There was a time when Pakistan operated one of the best airlines in the world. The airline initially began its operations as Orient Airways in Calcutta in 1946, later shifted operations to a newly independent Pakistan in 1947.
In 1955, the airline was nationalized and renamed Pakistan International Airlines (PIA). It was the same year the airline started international flights, with a service to London, via Cairo and Rome. PIA had then acquired the Lockheed Super Constellation and become the leading Asian airline to acquire a jet aircraft with the induction of a Boeing 707. It was also the first non-communist airline to fly to China.


These ads, mostly from the 1960s, provide a glimpse into the golden age of PIA, when there was something thrilling about taking a flight. That was also the golden age of PIA advertising as well as it had something to boast about.
The airline’s slogan was coined by a Pakistani writer and it received an extraordinary endorsement from Jacqueline Kennedy, who, after a flight in 1962, hugged the pilot and repeated the tagline, ‘Great people to fly with’.

The current government of Pakistan had made election campaign promises to uproot corruption from the country and bring forward its glorious potential, and a system based on merit throughout the country.

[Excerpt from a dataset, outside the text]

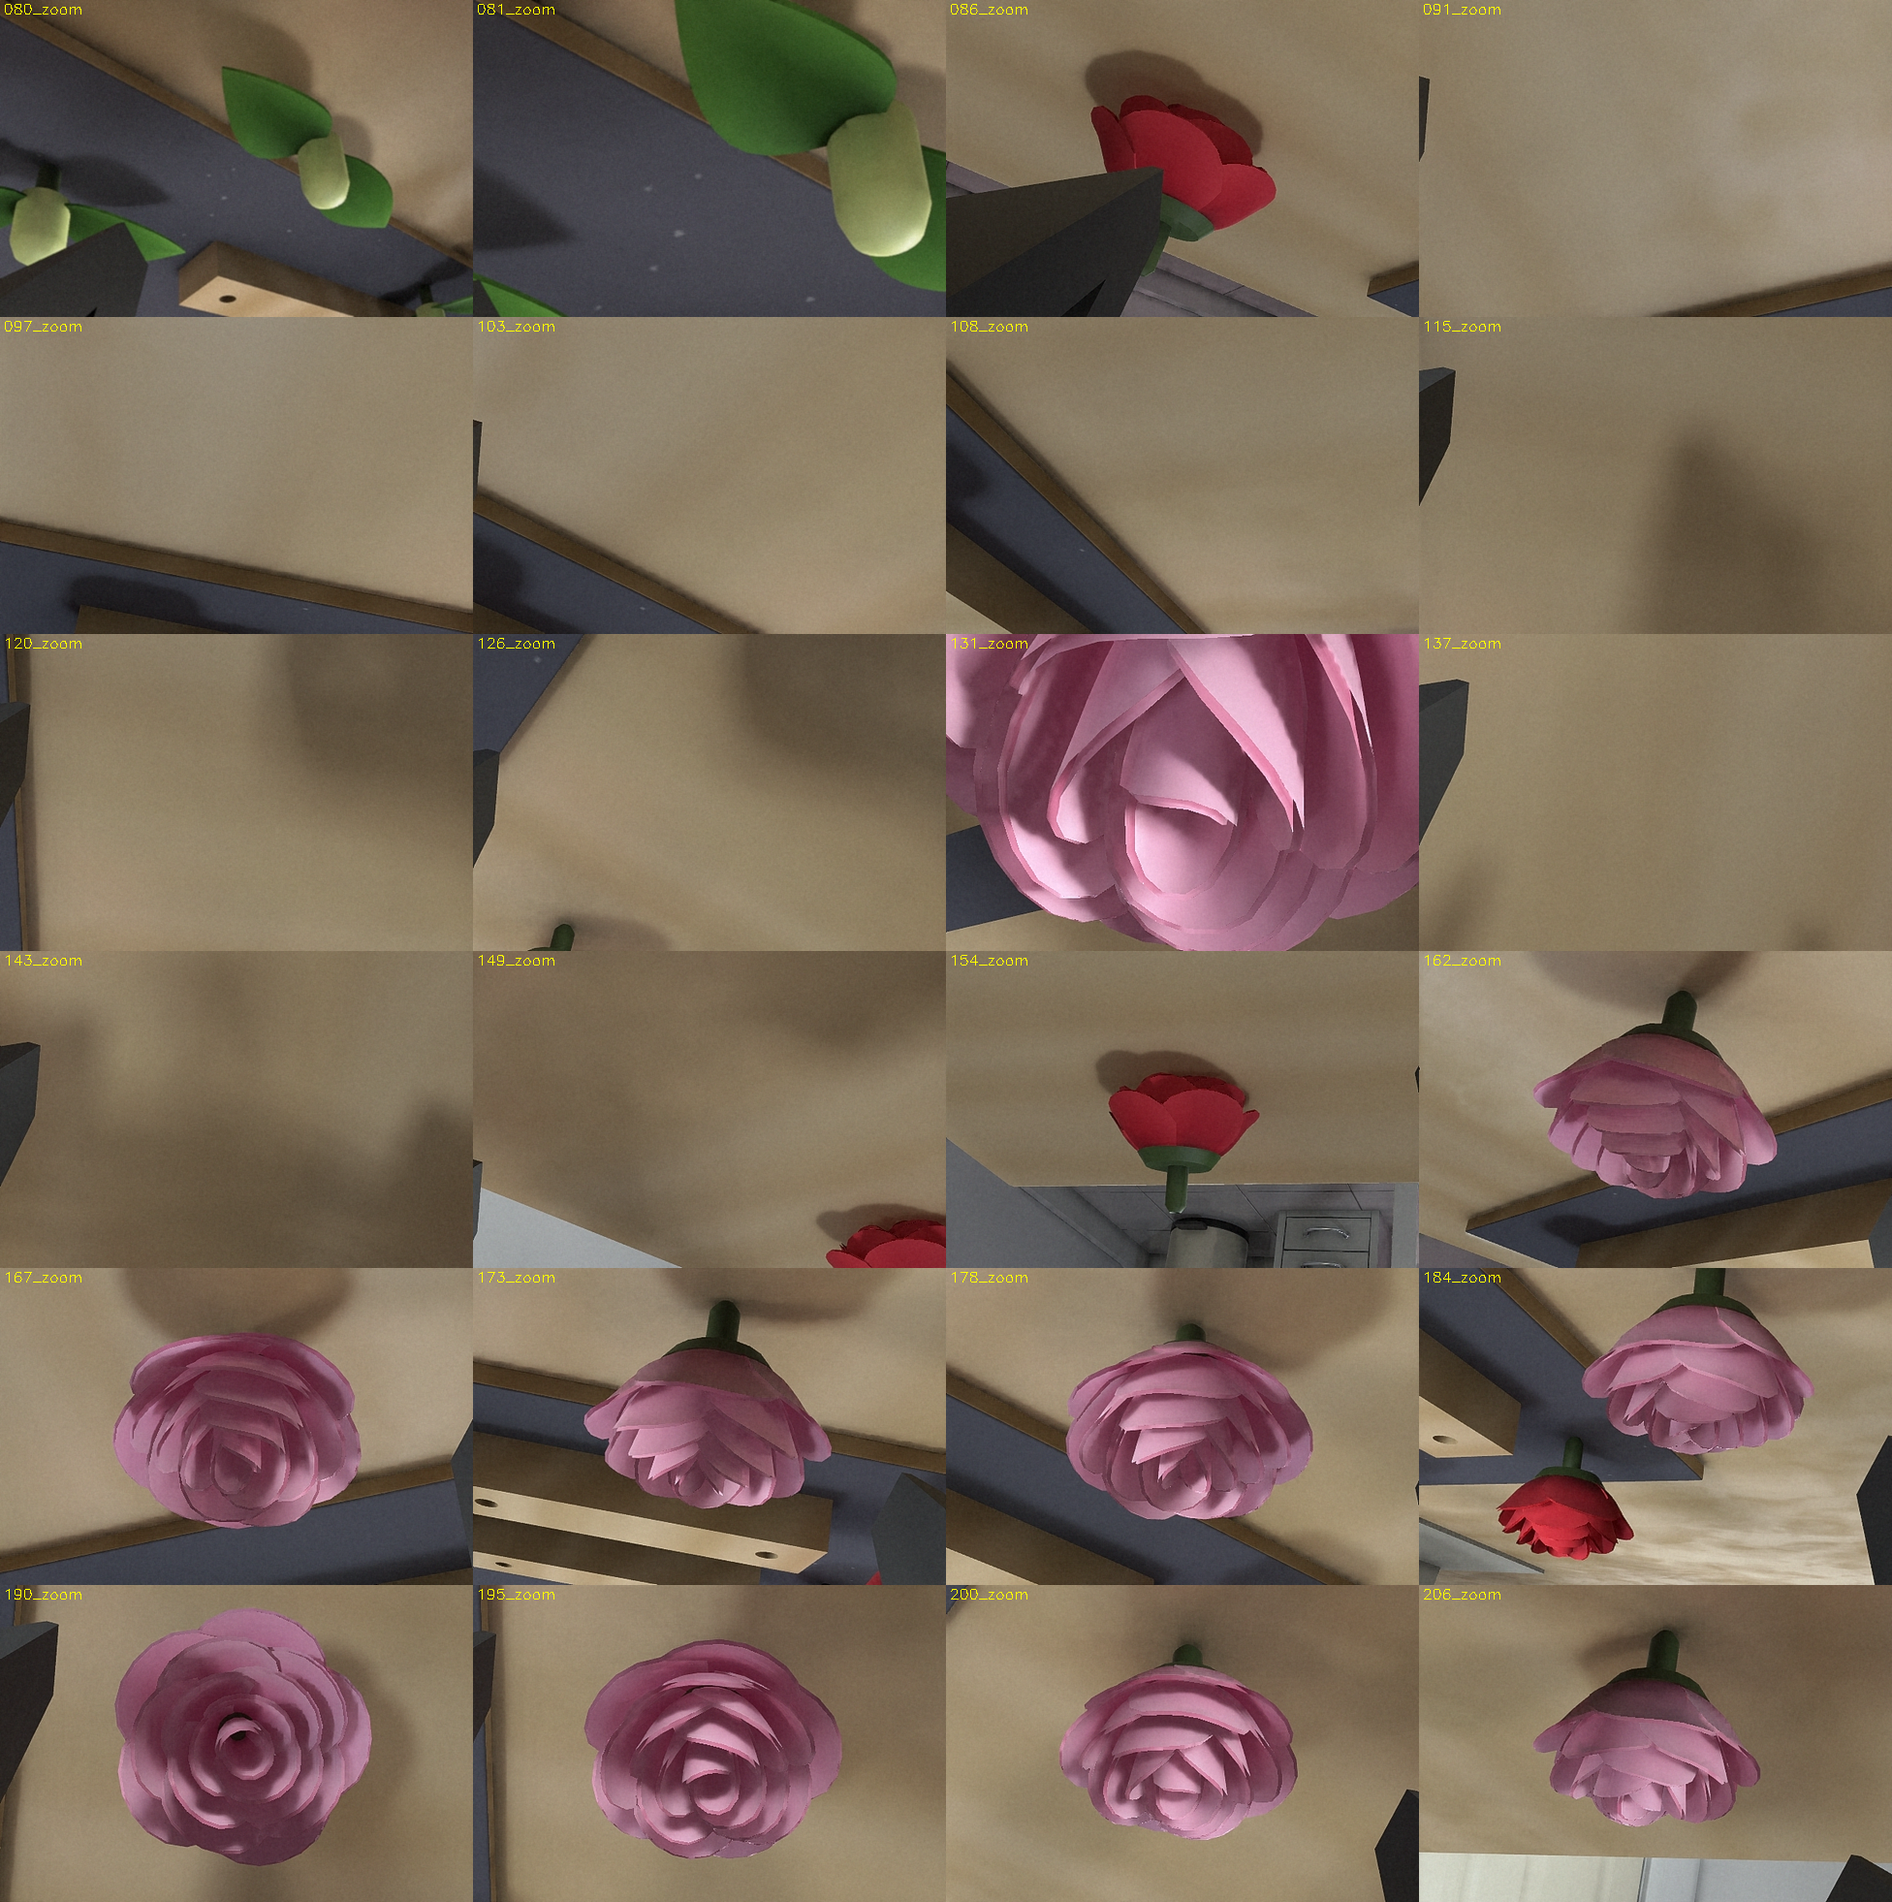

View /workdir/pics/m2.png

According to media sources, and reported by VOA, “the suspect licenses” were issued between 2010 and 2018 when the country’s two main political forces – the Pakistan Peoples Party and the Pakistan Muslim League-N – were in power respectively.
Critics and analysts have been praising the current government of Prime Minister Imran Khan to have taken such a bold step and exposed the level of corruption and nepotism that has plagued the national carrier.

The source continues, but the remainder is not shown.